A recent report from another publication included this clear, unambiguous, and unmistakable remark: “The Packers would trade Rodgers if they believed he was truly committed to never playing for them again.”
This statement implies that the Packers don’t believe he is truly committed to never playing for them again. Which means that, to the extent he’s suggesting by words (or lack thereof) and actions that he’ll never play for them again, the Packers are calling what could be a bluff.
So what if this isn’t a bluff? What if Rodgers doesn’t show up? What happens next?
The financial penalties commence with mandatory minicamp. Per page 249 of the labor deal, the Packers can fine Rodgers $93,085 for missing all three days of the camp. Then, if he skips training camp, the Packers will fine him $50,000 per day. Under the 2020 CBA, the daily fines for missing training camp are mandatory and cannot be waived.
If Rodgers sits out all of 2021, he’ll lose his $14.7 million salary. The Packers also will be able to recover $11.5 million in unearned signing bonus money and Rodgers’ $6.8 million roster bonus, which was earned earlier this year and (per a source with knowledge of the situation) will be paid out with his game checks.
Assuming 40 days of camp, that’s a total financial penalty for Rodgers of more than $35 million if he doesn’t play this year — along with a lost opportunity to play football in one of his remaining years of high-level athletic ability. Which helps explain why the Packers don’t believe he won’t show up.
Thus, the privilege of skipping all of 2021 costs more than $35 million and one full season of adding to Rodgers’ legacy. That’s a huge price to pay. And it helps explain why the Packers don’t believe Rodgers will stay away for all of the 2021 season.

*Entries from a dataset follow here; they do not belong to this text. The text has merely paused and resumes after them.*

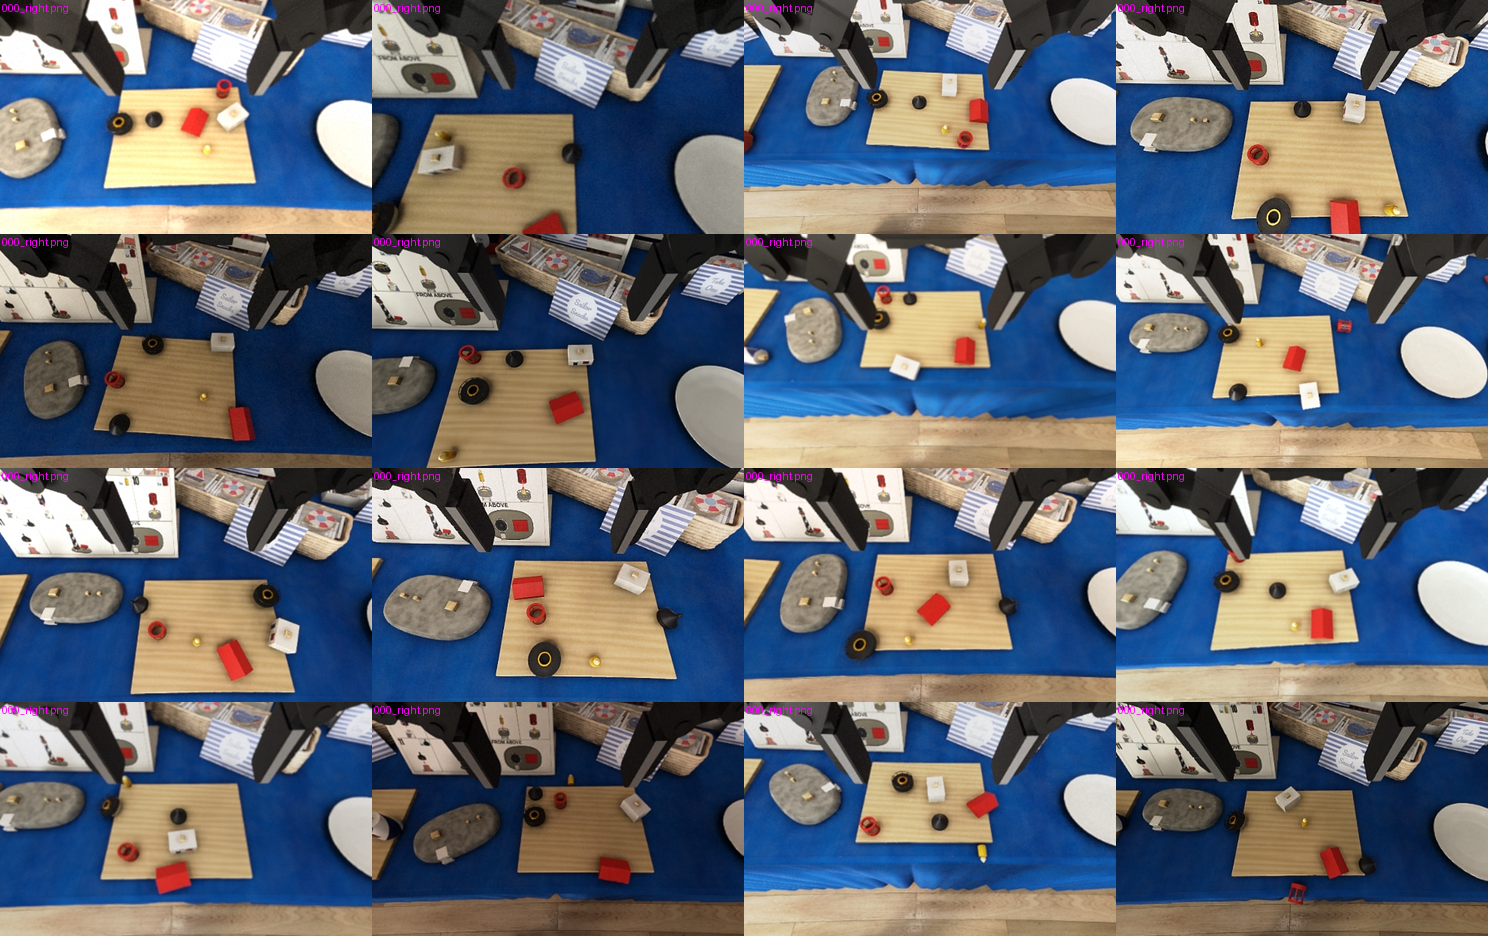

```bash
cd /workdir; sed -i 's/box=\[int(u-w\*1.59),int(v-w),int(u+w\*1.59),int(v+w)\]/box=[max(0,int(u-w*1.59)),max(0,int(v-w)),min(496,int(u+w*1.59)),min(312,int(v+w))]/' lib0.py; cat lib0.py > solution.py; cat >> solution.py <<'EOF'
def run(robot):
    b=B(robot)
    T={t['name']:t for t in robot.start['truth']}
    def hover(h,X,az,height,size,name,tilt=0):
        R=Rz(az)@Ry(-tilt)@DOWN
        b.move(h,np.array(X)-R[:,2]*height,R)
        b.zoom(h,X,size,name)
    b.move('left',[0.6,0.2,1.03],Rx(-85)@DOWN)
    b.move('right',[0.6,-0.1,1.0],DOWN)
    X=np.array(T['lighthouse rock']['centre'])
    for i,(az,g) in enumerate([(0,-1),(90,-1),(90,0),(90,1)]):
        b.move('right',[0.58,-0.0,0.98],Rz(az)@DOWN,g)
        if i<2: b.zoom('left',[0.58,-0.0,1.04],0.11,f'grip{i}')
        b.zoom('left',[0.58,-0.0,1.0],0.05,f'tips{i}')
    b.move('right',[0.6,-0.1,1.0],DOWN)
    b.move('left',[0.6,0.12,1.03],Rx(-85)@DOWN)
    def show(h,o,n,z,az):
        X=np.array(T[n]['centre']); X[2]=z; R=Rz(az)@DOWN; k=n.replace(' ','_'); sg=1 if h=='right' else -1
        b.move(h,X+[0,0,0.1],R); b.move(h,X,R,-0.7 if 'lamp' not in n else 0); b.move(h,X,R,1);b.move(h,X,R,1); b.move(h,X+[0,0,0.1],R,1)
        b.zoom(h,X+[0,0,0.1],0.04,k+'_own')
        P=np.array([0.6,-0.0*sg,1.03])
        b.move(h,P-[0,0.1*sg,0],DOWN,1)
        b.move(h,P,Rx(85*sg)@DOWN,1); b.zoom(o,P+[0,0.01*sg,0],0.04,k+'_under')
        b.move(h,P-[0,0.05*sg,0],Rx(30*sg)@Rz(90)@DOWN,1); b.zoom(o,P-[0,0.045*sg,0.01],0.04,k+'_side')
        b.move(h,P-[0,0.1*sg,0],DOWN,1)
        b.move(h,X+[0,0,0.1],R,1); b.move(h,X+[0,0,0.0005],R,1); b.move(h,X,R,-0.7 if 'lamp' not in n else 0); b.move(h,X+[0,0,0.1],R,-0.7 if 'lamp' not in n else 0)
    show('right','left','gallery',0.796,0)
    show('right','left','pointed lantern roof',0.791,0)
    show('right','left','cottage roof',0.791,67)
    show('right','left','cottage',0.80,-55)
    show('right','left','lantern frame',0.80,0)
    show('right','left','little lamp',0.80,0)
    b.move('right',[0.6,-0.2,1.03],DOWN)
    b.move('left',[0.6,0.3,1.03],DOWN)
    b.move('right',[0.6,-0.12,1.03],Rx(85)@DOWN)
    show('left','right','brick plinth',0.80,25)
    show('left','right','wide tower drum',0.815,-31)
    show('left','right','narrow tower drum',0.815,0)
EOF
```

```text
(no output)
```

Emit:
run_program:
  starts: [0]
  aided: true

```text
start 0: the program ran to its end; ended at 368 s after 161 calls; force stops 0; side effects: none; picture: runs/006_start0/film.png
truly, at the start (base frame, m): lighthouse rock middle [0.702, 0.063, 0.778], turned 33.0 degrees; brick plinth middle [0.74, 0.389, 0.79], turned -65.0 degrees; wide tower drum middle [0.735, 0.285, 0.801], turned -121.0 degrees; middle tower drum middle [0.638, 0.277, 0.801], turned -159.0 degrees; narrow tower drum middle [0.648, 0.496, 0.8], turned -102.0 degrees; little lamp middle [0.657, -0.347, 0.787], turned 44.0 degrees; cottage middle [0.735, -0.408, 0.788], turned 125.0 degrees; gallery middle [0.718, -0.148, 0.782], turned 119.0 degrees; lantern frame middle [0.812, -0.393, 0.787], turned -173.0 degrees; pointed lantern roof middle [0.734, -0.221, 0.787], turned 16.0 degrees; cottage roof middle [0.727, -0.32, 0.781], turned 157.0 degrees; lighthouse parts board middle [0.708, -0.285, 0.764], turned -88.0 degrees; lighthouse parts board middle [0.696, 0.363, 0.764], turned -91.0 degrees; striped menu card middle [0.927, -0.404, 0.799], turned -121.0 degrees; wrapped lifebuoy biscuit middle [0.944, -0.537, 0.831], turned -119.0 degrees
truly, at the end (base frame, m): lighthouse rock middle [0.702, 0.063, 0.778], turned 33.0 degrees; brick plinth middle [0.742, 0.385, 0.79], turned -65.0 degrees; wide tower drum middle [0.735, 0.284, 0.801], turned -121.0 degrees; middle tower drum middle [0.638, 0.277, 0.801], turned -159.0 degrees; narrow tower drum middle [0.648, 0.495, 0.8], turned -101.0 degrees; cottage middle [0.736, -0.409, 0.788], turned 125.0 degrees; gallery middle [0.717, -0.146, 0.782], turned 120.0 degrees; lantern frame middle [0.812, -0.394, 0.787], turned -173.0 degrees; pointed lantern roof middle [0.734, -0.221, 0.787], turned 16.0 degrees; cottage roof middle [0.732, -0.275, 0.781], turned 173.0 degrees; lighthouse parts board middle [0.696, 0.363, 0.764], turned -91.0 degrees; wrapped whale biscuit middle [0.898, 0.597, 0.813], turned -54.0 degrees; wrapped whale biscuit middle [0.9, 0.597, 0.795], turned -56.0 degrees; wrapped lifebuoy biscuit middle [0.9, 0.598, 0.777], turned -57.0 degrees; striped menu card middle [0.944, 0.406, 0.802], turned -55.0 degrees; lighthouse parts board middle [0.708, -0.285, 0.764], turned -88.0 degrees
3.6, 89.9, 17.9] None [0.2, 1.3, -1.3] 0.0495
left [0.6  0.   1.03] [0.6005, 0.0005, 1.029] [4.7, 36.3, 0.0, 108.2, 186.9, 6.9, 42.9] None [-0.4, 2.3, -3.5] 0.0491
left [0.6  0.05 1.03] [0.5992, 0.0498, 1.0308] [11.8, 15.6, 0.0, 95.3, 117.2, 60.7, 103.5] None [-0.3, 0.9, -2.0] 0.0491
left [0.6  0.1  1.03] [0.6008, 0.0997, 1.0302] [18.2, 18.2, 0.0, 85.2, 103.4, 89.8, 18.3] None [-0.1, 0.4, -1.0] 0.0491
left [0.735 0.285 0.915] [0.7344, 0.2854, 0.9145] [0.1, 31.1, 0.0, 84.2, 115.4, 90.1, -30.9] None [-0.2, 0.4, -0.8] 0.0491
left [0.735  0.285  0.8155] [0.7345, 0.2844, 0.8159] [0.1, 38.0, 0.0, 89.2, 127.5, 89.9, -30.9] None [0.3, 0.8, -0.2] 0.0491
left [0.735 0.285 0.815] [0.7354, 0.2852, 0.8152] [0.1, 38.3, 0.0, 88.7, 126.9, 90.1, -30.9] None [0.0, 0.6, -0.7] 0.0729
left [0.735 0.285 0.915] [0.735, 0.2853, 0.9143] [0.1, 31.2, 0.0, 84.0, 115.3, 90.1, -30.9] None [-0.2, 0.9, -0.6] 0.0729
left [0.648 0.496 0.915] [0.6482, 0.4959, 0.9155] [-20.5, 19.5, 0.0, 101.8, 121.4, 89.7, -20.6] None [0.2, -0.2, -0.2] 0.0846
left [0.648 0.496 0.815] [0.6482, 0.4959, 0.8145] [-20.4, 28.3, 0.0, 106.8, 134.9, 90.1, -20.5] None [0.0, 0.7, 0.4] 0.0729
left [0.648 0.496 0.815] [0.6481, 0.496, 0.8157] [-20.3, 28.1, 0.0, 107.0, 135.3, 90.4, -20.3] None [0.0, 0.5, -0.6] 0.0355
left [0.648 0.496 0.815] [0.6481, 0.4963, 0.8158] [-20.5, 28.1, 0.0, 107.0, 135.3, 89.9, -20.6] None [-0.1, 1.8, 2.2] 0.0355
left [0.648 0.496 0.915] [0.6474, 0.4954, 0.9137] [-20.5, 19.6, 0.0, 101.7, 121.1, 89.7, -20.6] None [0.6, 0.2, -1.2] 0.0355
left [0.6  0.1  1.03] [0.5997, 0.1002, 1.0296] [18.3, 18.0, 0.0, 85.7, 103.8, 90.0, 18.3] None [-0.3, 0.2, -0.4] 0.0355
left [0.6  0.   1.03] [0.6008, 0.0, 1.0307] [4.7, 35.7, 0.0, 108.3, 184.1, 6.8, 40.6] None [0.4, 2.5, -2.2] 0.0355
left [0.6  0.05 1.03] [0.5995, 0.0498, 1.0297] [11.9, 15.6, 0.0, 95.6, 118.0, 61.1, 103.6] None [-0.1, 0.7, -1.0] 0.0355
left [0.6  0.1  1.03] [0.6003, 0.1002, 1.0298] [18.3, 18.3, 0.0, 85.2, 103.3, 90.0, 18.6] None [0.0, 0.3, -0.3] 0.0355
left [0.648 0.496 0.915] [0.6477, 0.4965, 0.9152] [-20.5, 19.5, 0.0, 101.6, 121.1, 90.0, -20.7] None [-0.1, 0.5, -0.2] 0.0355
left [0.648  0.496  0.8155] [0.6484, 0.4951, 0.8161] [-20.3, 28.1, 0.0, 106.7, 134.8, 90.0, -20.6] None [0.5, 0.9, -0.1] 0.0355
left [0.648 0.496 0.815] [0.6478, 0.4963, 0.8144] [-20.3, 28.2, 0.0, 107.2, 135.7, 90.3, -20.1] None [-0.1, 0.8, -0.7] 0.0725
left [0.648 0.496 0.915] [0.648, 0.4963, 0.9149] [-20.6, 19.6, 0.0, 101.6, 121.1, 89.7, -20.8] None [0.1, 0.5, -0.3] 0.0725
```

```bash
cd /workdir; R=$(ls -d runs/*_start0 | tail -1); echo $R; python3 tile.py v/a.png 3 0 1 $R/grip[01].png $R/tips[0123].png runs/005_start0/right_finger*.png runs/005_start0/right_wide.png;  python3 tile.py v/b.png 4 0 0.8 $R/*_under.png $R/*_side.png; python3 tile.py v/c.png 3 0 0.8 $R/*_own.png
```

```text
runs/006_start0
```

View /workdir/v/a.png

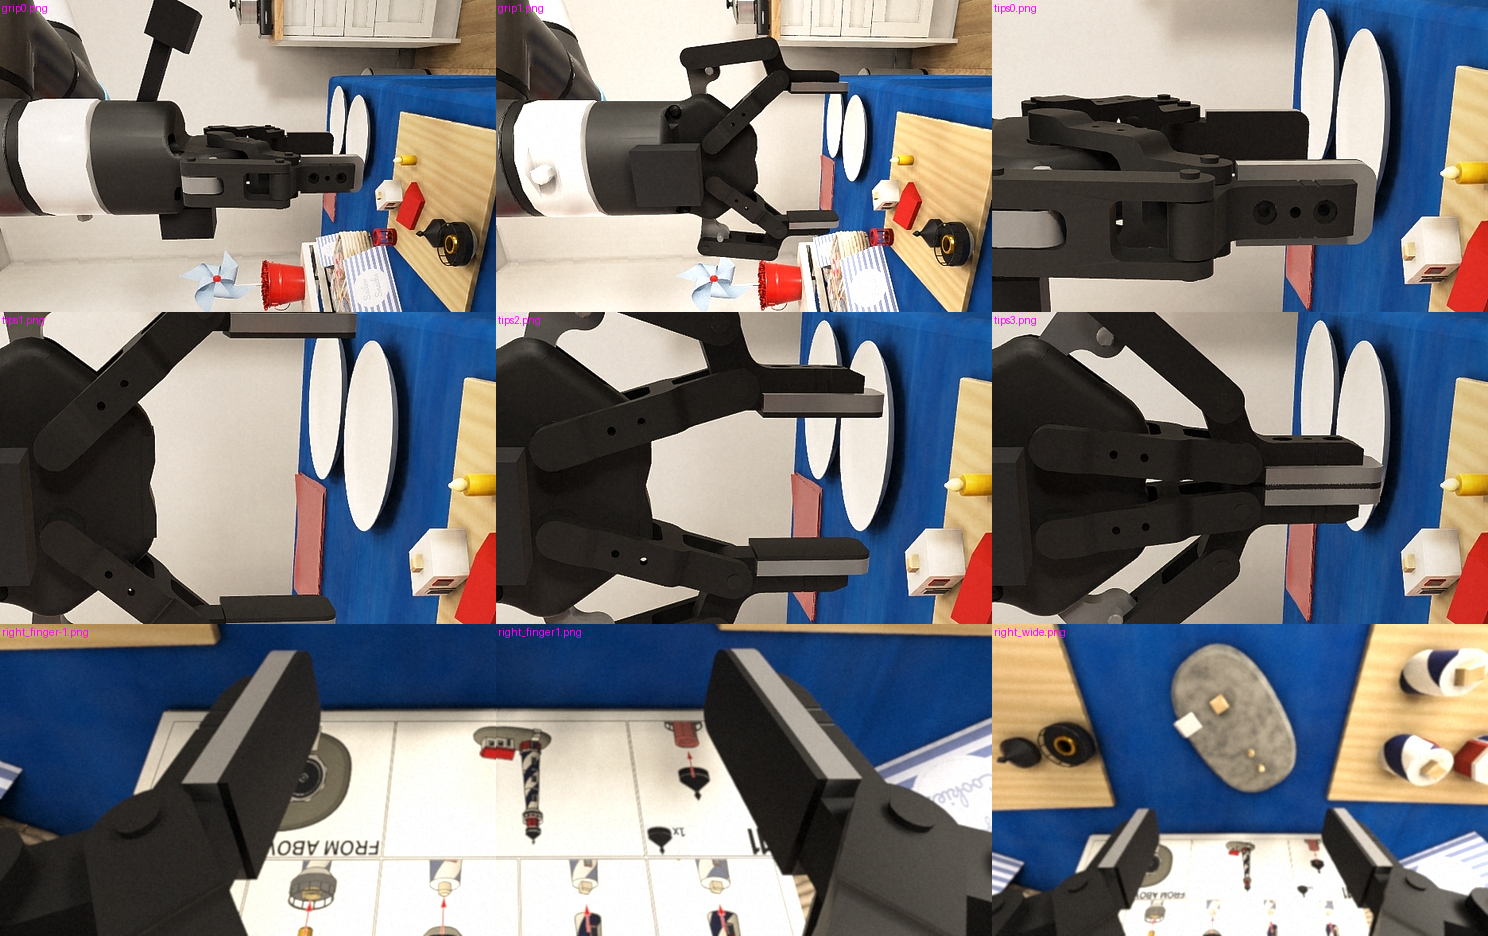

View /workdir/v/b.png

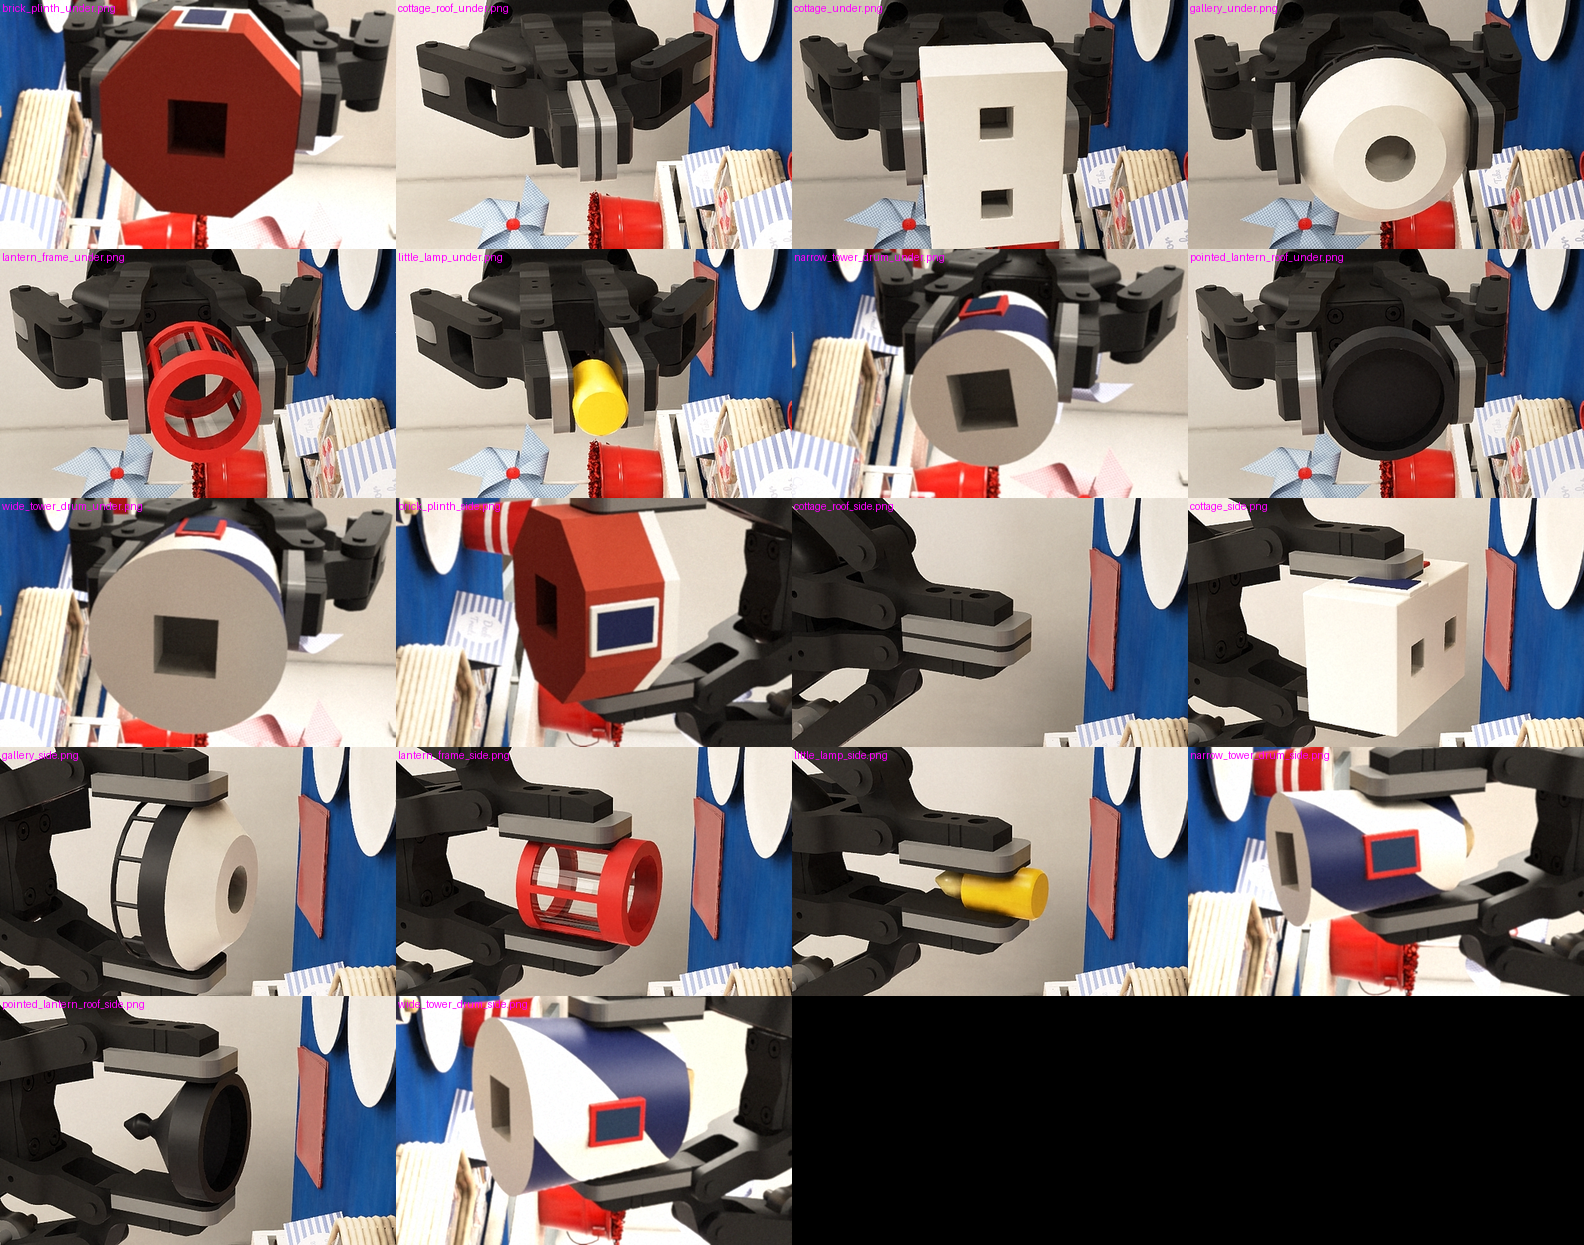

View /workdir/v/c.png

Rodgers could avoid roughly $2 million in fines by retiring before the start of training camp. He’d still lose $33 million by not playing this year. That’s money that will never be replaced, unless he convinces himself that he’ll be able to play year deeper into his forties by not playing this year.
The Packers remain unconvinced. Which is one of the reasons why the Packers aren’t looking to give Rodgers what he wants. The Packers seem to believe (and for good reason) that he won’t give up what he needs — playing football and getting paid handsomely for it.